In the past, many cows with retained placenta were also treated with oxytocin or drugs like Lutalyse and prostaglandin after calving. “Most of the data today has shown that these treatments are really not very helpful,” says Lias. “The bovine uterus is no longer receptive to oxytocin about 24 hours after calving, and it has not shown to have much benefit in terms of helping a cow clean,” he says.
“Oxytocin is a drug that makes the uterus contract,” says Daly. “It’s not a long-acting drug; it only lasts a short time in the animal’s system. We’ve found that it doesn’t really do much in terms of hastening the shedding of fetal membranes. Squeezing the uterus doesn’t help that connection deteriorate,” he says.
“There is a tight junction between the placenta and the uterus and oxytocin doesn’t affect that connection; it simply stimulates more uterine contractions.” If the placenta is already coming loose, contractions can help pass those membranes, but if the connections haven’t let go yet (which is usually the case in a retained placenta), it will take time for them to disintegrate and come apart, and the oxytocin does no good.
CAUSES – Several things may cause a retained placenta, including individual animal conditions and herd-based conditions. Daly said regardless of the cause, all retained placentas should be treated – or not treated – the same. Infectious causes could include diseases that lead to abortion. Abortions of any cause can result in retained placenta. Any time a cow calves prematurely—an aborted fetus, twins, or a premature calf—the placenta generally does not come away normally and must take time for the attachments to disintegrate and come loose later.
Lias says there are a number of reasons a cow might calve early—an abortion, an infection, a toxic insult, a premature calf, twins, etc. “We almost always see retained placenta in those situations. Nutritional deficiencies can also be a cause. With dairy cows, especially, the cows that are low on calcium or have milk fever have a much higher incidence. Retained placenta has also been linked to vitamin A deficiency, vitamin E and selenium deficiency, and sometimes copper. There may be more nutritional causes than we know,” says Lias.

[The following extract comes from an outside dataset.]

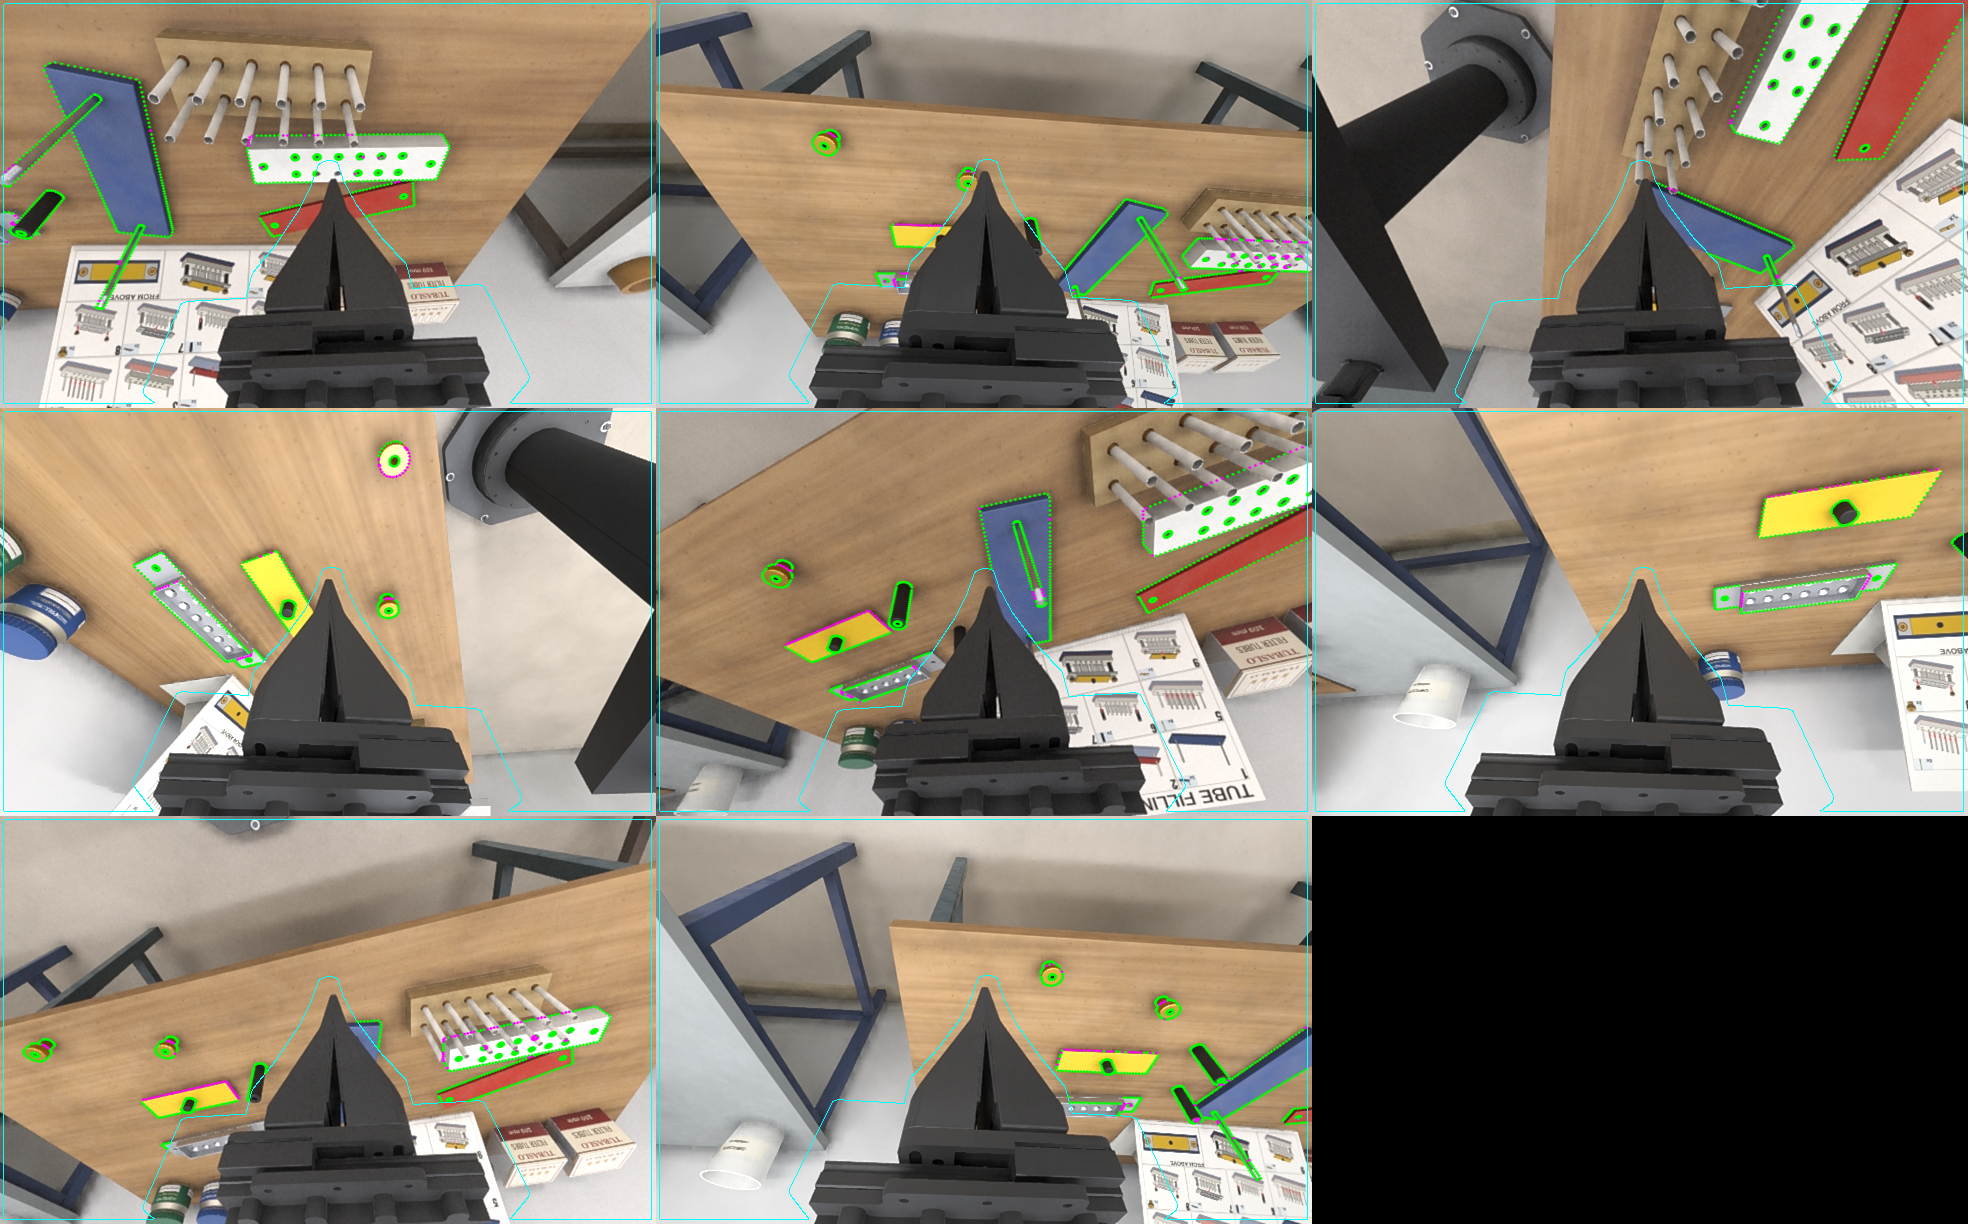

“If producers start to see more than a few incidences of retained placenta, without the common and logical causes they should have their nutritional program evaluated. If you are having normal births but a higher than normal incidence of retained placenta, consult with a nutritionist and see if vitamin and mineral levels in the feed are where they need to be.” Take feed samples and perhaps also some blood samples from the cows to check their mineral status.
Other causes for an occasional retained placenta would be cows that are very thin or very fat. Having your cows in proper body condition, with good nutrition and good health are the best prevention.
“An abortion or early calf is probably the highest risk for retained placenta,” says Daly. “Twins often come a bit early, and even when they don’t come early, twins are another reason a cow might retain the placenta. A difficult birth may also be a cause. These are usually individual animal cases rather than a herd problem. If producers are seeing a lot of retained placentas without a reason like an abortion or a difficult calving, this would be a clue that something is wrong in the herd. If its normal calving and you see cows hanging onto the placenta for no apparent reason, the most common herd factor in those situations is deficiency in vitamin E and selenium,” Daly says.